Artificial intelligence (AI) is a term used liberally and to mean different things. When we talk about AI, we are usually describing computers taking on tasks that would typically have been undertaken by humans.
At Bravura, we see AI as a broad approach to tackling different challenges rather than a specific type of technology. A lot of hype surrounds AI because innovative approaches are emerging all the time, but most of the technology that is categorised as AI, is machine learning (ML), a branch of AI.
These technologies are able to accurately and effectively complete tasks that, in the past, would have taken humans much longer. JP Morgan’s [AI technology] for example can review approximately 12,000 documents in a matter of seconds…a human would spend 360,000 hours on the same documents.
The potential for the broad church of artificial intelligence applications is vast and there are certainly opportunities across financial services, with particular benefits for financial advice:
Encourage human creativity
ML can be used effectively to take on laborious and often repetitive work that requires a high degree of precision and accuracy. This will free up human capital from monotonous and repetitive tasks , allowing them to add value by focusing exclusively on the needs of the client. When it comes to financial planning, for many people, having an adviser who can exercise human emotion is crucial as our own emotional decisions – often impulses – can have a huge impact on our finances.
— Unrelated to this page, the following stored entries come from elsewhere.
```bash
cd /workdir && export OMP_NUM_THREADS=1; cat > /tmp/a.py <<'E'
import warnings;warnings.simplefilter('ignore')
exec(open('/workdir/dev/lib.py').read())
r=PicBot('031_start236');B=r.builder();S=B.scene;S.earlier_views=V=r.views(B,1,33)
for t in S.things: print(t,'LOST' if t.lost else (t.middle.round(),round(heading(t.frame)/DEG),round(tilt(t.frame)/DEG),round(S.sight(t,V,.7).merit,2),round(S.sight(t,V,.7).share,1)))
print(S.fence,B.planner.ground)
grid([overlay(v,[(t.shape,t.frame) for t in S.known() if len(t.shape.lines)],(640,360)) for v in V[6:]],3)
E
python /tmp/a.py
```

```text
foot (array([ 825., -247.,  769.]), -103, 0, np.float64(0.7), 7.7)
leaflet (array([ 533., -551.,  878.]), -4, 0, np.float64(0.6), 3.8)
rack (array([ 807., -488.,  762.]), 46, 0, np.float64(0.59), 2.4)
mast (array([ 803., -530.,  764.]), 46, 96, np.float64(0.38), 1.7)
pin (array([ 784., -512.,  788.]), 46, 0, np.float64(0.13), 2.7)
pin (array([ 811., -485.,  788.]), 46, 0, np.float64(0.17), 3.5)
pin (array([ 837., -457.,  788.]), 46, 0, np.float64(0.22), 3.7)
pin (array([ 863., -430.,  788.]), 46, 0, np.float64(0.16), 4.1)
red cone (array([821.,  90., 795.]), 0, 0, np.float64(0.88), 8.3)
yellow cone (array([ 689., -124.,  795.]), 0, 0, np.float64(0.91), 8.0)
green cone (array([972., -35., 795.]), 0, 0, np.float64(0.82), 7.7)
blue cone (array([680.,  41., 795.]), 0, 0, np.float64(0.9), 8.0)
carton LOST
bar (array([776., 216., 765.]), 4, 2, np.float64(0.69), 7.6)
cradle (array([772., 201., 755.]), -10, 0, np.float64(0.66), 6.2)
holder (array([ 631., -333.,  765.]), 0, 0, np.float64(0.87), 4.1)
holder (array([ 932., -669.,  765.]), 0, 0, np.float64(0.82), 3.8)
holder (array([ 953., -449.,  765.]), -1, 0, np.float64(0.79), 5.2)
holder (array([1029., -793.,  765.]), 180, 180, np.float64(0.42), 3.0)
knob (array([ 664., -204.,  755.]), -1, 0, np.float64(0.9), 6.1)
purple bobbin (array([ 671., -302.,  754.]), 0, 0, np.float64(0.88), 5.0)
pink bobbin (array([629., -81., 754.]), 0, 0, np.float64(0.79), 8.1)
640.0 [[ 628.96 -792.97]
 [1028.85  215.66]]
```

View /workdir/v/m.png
For instance, if a customer is looking for financial advice and has experienced or experiencing an emotional event, such as a death of a relative to plan for, ML will not currently be able to take the bereaved state of mind into account. Whereas, an adviser will be able to apply emotional rationale to the planning. However, this is not going to be the case forever. Machines understanding emotional intelligence and deep empathy is no longer a thing of science fiction. Concurrent with the progress of AI in the last two decades, ‘emotional intelligence’ has also developed significantly with advances in neuroscience and tools.
However, until developments in these areas are widely available, in order to sufficiently implement ML, businesses would need to identify where machines are better suited to the work and where humans add value, as getting it wrong, could have a detrimental effect on overall customer service.
Opportunity for advisers to offer better advice to more customers
The fact find is a vital part of the advice process as by getting this information advisers can understand the individual client’s circumstance and the complexity of their financial affairs. The advice given after this is highly tailored.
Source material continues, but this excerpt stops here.